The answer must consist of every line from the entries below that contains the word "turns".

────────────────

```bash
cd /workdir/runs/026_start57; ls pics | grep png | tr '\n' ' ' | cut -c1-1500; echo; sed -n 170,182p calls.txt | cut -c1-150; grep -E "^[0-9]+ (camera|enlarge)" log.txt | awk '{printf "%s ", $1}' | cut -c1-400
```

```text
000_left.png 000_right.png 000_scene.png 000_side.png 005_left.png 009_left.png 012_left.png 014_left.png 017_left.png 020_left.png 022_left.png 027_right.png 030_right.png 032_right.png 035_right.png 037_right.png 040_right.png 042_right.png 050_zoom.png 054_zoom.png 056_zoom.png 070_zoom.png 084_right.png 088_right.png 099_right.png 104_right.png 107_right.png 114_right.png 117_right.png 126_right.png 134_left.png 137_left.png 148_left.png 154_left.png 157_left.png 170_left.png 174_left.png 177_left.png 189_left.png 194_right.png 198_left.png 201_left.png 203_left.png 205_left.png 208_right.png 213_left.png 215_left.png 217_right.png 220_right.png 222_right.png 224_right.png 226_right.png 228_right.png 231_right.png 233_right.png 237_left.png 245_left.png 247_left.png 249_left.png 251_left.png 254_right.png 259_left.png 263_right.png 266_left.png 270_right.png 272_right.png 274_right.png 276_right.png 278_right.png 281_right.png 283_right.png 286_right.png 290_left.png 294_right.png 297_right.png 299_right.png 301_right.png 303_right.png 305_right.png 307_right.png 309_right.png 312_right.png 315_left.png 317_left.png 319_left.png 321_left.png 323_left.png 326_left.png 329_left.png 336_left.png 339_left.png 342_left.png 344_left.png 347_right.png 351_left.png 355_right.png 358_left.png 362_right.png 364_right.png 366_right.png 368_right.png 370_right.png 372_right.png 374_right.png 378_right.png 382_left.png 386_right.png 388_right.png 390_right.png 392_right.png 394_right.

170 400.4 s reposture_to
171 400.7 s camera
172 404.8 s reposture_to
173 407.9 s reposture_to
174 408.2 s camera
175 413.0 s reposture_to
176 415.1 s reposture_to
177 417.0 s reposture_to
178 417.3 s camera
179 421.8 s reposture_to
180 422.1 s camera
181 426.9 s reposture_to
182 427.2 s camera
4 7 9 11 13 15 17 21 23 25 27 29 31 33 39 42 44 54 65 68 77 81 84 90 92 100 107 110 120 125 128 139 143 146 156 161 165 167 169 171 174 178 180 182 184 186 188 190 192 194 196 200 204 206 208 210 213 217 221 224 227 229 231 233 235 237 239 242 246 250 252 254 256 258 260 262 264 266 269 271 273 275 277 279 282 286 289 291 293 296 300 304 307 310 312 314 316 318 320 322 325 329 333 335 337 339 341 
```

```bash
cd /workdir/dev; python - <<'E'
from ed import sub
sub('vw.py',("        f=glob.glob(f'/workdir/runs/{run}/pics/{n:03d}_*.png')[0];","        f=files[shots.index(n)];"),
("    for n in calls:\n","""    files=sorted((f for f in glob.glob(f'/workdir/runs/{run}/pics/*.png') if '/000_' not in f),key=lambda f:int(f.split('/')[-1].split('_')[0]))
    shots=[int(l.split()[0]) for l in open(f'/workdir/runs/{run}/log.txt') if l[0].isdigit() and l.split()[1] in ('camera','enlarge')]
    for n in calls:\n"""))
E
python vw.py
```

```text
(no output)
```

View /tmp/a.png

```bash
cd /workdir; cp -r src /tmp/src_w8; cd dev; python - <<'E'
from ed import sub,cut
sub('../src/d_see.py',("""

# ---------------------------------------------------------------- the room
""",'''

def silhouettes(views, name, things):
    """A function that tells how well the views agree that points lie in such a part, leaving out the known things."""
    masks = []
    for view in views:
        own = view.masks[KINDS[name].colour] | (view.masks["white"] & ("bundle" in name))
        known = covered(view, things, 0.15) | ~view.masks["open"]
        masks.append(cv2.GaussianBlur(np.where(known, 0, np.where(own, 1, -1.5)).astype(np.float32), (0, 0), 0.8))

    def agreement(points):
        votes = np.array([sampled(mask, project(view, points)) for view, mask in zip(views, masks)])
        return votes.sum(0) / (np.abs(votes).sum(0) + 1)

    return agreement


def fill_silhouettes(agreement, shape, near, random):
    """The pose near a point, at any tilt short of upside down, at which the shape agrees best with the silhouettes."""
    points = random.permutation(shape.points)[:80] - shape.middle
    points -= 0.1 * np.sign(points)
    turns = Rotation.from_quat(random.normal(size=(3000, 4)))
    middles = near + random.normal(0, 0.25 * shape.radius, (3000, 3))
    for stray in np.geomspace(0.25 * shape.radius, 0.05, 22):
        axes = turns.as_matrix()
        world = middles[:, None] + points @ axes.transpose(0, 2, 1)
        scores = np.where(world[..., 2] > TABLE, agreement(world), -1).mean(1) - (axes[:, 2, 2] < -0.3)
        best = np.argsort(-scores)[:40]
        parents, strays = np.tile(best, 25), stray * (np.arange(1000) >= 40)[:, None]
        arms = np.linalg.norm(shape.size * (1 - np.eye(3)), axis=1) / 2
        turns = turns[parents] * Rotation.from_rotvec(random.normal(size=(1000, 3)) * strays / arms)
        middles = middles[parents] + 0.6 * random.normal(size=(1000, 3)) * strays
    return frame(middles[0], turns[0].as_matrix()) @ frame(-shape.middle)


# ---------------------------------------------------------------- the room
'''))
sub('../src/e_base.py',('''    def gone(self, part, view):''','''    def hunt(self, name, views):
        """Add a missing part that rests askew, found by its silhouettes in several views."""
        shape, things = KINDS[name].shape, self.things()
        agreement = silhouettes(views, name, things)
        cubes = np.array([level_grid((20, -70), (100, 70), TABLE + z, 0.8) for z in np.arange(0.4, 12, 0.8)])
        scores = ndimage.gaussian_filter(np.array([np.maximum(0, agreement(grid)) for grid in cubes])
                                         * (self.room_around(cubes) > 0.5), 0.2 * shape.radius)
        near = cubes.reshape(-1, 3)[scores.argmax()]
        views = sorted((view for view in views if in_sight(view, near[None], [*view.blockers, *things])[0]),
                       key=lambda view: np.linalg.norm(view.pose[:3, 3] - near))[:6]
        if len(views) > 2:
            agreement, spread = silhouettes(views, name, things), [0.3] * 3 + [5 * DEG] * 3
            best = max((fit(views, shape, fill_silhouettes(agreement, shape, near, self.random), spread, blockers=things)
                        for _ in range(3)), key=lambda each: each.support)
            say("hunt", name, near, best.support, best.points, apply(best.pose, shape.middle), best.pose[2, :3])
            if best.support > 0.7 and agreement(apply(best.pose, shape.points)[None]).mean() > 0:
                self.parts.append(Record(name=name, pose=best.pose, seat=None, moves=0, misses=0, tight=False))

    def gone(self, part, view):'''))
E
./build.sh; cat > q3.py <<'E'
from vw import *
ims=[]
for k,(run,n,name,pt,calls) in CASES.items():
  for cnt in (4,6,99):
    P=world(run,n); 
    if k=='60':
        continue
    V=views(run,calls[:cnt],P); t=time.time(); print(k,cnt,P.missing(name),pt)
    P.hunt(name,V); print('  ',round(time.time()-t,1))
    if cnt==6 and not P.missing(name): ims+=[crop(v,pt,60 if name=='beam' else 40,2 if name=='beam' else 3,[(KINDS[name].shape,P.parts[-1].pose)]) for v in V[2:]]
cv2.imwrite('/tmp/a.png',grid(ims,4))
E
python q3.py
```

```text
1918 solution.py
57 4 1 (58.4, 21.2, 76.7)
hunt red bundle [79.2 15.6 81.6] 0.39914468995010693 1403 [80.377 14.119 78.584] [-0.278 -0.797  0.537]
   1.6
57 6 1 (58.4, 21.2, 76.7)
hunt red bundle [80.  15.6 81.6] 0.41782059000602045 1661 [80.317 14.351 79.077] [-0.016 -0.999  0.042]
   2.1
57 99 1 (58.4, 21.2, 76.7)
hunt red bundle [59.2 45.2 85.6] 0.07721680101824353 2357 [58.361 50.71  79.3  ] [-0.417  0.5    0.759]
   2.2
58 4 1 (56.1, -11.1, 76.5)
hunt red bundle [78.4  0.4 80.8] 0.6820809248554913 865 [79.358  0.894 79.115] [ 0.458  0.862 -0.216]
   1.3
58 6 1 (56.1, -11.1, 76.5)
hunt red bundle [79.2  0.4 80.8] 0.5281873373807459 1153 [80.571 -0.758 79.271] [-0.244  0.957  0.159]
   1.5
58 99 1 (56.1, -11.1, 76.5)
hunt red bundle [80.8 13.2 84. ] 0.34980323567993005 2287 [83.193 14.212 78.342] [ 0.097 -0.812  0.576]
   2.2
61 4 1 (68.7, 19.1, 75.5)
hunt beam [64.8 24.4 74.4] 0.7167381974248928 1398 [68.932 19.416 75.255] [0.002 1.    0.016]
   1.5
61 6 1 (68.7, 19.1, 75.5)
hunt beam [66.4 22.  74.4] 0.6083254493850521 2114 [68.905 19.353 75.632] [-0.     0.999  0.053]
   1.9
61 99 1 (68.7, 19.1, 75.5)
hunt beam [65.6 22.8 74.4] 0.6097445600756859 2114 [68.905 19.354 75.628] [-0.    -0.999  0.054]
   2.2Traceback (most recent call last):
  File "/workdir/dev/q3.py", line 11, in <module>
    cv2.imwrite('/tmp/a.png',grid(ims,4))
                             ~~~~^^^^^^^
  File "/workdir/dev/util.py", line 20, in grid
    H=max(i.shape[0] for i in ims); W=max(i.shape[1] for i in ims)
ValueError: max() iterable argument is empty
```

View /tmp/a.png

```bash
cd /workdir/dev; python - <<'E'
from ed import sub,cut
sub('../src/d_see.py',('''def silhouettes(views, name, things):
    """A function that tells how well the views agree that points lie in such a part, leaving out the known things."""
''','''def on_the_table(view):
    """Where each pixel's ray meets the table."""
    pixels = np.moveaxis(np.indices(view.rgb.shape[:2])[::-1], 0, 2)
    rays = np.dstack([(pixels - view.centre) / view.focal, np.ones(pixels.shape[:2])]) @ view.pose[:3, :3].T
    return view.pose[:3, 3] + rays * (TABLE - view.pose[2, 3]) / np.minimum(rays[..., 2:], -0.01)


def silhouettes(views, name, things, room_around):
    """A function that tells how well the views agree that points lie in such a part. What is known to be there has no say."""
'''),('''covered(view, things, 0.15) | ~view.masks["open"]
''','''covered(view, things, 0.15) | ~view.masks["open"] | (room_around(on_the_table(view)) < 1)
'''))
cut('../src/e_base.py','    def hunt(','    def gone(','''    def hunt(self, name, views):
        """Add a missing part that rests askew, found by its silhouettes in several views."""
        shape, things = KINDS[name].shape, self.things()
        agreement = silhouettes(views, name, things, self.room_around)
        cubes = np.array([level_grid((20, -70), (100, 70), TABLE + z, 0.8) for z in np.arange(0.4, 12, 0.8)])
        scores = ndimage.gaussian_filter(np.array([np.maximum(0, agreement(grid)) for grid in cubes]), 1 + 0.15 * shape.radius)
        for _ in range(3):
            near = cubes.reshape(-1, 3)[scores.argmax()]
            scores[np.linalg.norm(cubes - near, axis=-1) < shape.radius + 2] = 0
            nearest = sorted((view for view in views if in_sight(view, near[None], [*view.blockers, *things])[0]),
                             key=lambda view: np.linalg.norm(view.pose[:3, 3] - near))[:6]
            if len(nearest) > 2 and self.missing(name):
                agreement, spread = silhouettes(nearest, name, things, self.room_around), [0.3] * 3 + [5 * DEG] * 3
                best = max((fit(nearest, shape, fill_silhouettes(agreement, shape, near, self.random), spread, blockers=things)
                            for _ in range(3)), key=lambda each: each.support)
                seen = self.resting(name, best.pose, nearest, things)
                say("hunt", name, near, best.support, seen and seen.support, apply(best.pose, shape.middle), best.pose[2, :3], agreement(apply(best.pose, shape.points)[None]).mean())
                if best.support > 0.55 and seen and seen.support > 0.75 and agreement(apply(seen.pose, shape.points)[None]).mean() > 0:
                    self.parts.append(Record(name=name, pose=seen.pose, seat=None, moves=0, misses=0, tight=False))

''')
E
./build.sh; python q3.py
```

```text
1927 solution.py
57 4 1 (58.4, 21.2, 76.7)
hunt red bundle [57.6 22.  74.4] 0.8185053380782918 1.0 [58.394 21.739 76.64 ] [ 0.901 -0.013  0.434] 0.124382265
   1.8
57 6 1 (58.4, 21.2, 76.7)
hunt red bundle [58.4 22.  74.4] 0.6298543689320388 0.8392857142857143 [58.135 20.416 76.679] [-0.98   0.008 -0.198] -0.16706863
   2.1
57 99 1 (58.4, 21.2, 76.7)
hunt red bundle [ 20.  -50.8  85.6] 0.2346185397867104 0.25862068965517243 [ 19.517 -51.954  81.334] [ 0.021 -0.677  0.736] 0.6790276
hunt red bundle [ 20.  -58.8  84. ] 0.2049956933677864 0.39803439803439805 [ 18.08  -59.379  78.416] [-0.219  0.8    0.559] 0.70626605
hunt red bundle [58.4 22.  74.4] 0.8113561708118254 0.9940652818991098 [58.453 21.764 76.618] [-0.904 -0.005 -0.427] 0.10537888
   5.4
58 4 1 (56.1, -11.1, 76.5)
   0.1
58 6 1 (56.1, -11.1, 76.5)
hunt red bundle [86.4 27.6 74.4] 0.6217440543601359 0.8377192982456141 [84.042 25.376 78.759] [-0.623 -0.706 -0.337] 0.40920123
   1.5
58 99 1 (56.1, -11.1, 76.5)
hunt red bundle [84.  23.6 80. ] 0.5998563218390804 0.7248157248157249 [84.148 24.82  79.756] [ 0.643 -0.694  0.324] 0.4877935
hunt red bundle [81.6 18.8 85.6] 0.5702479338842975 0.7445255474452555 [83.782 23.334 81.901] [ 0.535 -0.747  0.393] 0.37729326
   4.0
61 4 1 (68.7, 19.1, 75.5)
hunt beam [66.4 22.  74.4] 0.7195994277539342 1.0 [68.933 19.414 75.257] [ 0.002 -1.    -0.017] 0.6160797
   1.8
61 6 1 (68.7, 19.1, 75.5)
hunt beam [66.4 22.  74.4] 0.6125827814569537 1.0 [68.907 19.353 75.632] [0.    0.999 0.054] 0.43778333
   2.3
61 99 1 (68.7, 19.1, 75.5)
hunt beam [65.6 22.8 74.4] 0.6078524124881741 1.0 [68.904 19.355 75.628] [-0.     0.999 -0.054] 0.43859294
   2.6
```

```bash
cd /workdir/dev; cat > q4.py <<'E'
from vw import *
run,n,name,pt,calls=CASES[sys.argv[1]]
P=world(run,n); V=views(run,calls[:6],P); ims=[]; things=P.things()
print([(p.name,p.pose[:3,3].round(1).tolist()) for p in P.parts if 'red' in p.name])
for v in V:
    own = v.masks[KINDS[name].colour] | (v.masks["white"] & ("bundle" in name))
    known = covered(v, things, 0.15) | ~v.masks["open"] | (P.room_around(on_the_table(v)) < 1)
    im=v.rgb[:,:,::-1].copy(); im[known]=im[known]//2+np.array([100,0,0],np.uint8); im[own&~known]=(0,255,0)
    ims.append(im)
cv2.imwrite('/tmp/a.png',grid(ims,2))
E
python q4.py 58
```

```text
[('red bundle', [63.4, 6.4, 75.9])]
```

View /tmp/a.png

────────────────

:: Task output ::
    turns = Rotation.from_quat(random.normal(size=(3000, 4)))
        axes = turns.as_matrix()
        turns = turns[parents] * Rotation.from_rotvec(random.normal(size=(1000, 3)) * strays / arms)
    return frame(middles[0], turns[0].as_matrix()) @ frame(-shape.middle)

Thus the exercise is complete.